Simple checking example:

This does not take order into account

expected_phrases = ["Welcome to my program", "Enter a value:",
                    "That number is even!", "Goodbye"]
for phrase in expected_phrases:
    if phrase not in student_output:
        raise AssertionError("Output is wrong!")

Based on the above example, the phrases could have been given in any order by the student, and it would still pass. If instead you use utils.phrases_out_of_order, it will not allow them to be out of order.

Example using utils.phrases_out_of_order:

import utils 

expected_phrases = ["Welcome to my program", "Enter a value:",
                    "That number is even!", "Goodbye"]
missing_indexes = utils.phrases_out_of_order(expected_phrases, student_output)

if 0 in missing_indexes:
    print("Something is wrong with your welcome message")

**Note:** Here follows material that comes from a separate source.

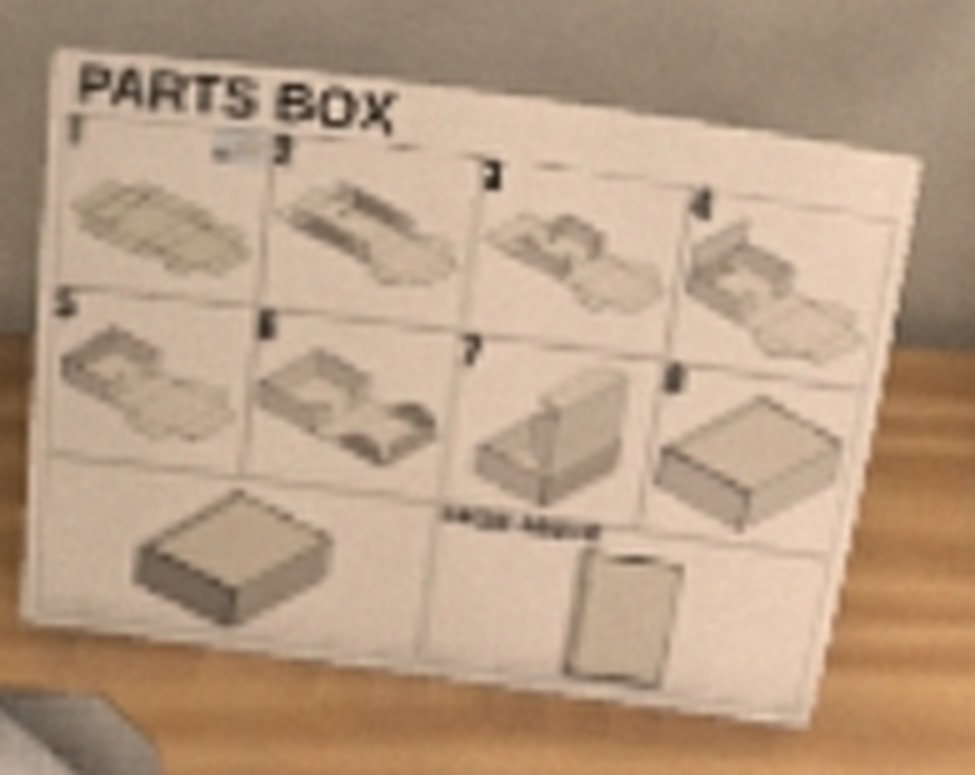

if len(missing_indexes) > 0:
    raise AssertionError("Output is wrong!")

Once the first phrase is found ("Welcome to my program"), all the characters that came before the first phrase are ignored when searching for the next phrase. This ensures that "Enter a value:" was printed at some point after "Welcome to my program" when the cases pass.

You can also use check_phrases to have hints automatically made, depending on what hint level you use; however, this does give less control.